Estimant que les nouvelles mesures destinées à limiter la propagation du virus sont de nature à réduire leur activité, les organisations professionnelles de l’hôtellerie-restauration demandent une réactivation des mesures d’accompagnement économique.

Par Sophie MENSIOR - le 06/01/22

Dans le but de limiter la propagation du variant Omicron, de nouvelles mesures ont été annoncées à partir du 3 janvier 2022, et pour une durée de 3 semaines.

En voici la teneur :  prolongement de la fermeture des discothèques, consommation debout interdite dans les cafés, bars, restaurants, limitation des grands rassemblements à 2 000 personnes en intérieur et 5 000 personnes en extérieur, annulation de toutes les cérémonies de vœux en janvier et télétravail obligatoire 3 jours minimum pour tous les salariés pour lesquels cela est possible.

Pour les organisations professionnelles du secteur de l’hôtellerie-restauration (GNI, UMIH, GNC et SNRTC) «  toutes ces nouvelles mesures réduisent l’activité de nos professionnels à peau de chagrin et restreignent toujours plus leurs conditions pour travailler et vivre de son travail ».

A toutes ces mesures sanitaires devrait venir s’ajouter, à partir du 15 janvier 2022, la mise en place du pass vaccinal.
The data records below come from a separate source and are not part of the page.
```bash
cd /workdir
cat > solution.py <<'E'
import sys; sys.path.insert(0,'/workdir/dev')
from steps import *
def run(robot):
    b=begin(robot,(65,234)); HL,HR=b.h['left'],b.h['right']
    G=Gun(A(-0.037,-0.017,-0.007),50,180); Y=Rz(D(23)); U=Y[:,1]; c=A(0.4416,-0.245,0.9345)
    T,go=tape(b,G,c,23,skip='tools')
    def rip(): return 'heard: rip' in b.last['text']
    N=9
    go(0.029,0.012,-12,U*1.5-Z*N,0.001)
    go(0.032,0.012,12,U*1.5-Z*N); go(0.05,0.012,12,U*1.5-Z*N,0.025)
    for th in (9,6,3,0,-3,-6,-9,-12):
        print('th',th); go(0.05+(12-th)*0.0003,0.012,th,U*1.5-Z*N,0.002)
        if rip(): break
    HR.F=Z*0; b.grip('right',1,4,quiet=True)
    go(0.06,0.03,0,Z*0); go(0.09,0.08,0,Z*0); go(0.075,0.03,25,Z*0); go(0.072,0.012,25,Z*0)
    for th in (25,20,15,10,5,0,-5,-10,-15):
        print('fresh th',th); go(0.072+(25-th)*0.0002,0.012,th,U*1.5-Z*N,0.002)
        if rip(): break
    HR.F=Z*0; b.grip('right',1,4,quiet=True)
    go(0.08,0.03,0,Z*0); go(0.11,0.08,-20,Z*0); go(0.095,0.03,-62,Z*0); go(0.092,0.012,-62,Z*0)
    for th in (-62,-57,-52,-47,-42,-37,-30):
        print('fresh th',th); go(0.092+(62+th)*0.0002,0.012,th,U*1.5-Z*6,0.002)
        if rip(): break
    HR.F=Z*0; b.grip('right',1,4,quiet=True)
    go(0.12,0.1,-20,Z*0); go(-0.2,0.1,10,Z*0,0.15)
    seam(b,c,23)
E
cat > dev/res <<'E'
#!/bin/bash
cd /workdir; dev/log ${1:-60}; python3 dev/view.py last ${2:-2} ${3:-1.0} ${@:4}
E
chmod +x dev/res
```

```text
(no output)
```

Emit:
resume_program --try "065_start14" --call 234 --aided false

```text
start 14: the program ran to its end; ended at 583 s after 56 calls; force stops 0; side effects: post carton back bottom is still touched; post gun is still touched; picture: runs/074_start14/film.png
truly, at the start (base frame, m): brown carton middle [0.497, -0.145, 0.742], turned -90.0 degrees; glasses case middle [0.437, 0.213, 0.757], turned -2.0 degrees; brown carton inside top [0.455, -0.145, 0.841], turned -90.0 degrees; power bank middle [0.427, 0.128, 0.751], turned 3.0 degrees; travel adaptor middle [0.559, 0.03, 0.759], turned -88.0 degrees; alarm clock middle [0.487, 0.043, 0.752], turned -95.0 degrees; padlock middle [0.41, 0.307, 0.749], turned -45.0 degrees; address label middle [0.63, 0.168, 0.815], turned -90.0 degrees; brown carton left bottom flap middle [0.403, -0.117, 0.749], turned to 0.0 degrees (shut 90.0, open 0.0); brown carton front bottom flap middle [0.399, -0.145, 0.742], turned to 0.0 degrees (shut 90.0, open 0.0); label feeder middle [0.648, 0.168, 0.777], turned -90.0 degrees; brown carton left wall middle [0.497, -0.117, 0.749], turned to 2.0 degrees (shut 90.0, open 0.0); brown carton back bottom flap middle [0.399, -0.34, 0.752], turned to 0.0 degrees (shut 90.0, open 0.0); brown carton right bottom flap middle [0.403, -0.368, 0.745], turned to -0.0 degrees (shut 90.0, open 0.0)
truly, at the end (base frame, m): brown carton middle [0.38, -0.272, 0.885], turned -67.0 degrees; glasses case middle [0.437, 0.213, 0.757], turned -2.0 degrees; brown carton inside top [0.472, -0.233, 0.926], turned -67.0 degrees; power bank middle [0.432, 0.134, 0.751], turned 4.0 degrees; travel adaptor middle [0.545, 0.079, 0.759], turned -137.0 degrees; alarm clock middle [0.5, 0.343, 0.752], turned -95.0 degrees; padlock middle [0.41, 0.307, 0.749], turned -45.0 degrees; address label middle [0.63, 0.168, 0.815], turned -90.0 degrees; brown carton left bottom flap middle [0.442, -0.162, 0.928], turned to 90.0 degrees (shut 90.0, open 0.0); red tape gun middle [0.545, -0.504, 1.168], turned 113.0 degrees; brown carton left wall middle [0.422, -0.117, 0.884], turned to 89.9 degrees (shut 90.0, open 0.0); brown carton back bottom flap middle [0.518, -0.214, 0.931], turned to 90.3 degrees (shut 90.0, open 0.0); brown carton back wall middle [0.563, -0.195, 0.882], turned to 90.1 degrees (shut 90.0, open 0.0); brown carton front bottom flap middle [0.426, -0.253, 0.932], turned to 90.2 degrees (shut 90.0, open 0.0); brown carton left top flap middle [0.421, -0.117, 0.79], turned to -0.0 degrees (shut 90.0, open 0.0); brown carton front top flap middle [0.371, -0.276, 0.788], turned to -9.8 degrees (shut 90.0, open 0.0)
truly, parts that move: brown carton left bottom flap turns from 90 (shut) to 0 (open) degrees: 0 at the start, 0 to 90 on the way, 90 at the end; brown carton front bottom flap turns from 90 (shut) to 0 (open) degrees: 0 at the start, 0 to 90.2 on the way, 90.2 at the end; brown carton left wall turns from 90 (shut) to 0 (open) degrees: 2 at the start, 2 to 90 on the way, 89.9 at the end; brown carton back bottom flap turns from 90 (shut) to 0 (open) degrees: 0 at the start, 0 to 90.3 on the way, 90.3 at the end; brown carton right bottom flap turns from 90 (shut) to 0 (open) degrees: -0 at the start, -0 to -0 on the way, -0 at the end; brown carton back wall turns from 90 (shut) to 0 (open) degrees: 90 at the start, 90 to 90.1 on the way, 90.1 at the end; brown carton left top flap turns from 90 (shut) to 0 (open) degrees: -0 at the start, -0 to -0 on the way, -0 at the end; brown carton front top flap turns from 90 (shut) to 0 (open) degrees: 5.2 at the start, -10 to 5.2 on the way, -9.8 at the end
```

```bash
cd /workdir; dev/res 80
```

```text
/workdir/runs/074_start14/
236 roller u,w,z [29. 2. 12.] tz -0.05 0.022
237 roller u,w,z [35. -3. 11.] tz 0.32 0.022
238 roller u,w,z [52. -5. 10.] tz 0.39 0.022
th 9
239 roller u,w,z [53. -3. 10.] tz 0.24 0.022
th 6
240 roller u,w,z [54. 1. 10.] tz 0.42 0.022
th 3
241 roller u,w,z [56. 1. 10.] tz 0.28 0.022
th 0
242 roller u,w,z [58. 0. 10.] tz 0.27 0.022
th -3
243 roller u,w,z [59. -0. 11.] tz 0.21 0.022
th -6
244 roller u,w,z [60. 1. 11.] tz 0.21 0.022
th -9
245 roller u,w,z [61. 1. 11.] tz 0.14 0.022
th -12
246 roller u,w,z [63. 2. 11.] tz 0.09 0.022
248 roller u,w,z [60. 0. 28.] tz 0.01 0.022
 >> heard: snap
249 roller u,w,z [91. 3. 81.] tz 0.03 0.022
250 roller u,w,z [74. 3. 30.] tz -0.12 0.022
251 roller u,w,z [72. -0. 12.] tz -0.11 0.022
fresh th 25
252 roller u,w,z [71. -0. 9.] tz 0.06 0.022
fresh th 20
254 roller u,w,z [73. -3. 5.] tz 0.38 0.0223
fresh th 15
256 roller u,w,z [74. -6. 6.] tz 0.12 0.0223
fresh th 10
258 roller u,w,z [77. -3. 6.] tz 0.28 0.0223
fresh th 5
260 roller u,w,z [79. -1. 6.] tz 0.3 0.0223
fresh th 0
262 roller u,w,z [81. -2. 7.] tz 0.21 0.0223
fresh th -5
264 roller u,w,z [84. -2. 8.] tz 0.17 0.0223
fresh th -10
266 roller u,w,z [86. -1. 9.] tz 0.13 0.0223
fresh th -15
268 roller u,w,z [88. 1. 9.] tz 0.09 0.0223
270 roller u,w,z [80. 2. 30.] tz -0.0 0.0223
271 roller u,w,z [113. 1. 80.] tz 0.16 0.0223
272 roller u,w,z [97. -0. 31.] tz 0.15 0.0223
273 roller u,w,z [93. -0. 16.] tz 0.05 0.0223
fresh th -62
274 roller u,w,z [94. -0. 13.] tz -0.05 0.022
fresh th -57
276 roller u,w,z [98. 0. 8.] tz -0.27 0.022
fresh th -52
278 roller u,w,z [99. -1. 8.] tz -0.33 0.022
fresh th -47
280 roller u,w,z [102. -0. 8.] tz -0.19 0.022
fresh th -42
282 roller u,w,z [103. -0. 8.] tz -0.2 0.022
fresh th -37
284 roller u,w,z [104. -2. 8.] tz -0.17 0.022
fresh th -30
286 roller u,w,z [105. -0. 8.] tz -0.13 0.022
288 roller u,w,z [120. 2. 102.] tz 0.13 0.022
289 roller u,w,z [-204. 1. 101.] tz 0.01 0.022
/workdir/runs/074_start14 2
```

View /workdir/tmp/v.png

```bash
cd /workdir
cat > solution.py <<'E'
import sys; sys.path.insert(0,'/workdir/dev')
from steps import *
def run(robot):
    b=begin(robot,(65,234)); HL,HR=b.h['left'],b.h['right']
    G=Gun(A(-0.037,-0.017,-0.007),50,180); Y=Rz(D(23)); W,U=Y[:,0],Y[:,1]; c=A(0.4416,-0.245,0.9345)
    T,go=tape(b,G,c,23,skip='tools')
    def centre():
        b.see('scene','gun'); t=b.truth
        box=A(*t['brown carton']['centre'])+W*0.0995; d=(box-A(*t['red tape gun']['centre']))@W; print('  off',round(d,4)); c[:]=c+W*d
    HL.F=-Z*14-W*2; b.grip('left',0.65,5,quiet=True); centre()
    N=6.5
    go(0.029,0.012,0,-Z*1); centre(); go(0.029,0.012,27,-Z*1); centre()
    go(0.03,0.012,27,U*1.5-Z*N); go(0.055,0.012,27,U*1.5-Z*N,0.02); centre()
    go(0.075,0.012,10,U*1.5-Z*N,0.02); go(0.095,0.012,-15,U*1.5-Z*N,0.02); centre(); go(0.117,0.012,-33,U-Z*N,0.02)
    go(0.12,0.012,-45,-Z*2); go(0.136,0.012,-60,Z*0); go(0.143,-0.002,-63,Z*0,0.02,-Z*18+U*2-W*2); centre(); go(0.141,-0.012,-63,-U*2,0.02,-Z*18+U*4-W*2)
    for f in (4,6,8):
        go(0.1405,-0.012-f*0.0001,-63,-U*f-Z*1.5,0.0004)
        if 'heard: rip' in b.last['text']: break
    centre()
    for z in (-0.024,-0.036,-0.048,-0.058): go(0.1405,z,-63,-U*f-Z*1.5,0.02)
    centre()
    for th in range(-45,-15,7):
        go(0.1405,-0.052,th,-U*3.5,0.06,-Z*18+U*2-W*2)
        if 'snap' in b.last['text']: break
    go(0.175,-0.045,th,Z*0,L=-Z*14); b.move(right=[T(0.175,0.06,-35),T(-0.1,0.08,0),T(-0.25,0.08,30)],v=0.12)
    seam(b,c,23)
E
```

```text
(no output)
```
Si les professionnels le comprennent comme une possibilité de continuer à travailler et à rester ouverts, ils estiment que «  cela constitue néanmoins une énième restriction en réduisant leur potentielle clientèle ».

Des difficultés pour rembourser le PGE

Dans ces conditions, les organisations professionnelles demandent « d’urgence la réactivation de l’accompagnement économique pour toutes les entreprises pour décembre 2021 et janvier 2022 et tout le temps des restrictions imposées ».

A savoir le rétablissement du fonds de solidarité dans les conditions de novembre 2020 et l’aide « coûts fixes » notamment pour les plus gros établissements, le retour de l’activité partielle « covid-19 » sans reste à charge ainsi que des exonérations des charges sociales sur les salaires et une aide au paiement des cotisations.

Ces organisations rappellent également combien il va être difficile pour de nombreux professionnels de rembourser, à compter de mars 2022, leur PGE (Prêt garanti par l’Etat) dans les conditions économiques actuelles. « De nouvelles mesures devront être annoncées d’urgence par le gouvernement », estiment-t-elles dans un communiqué commun.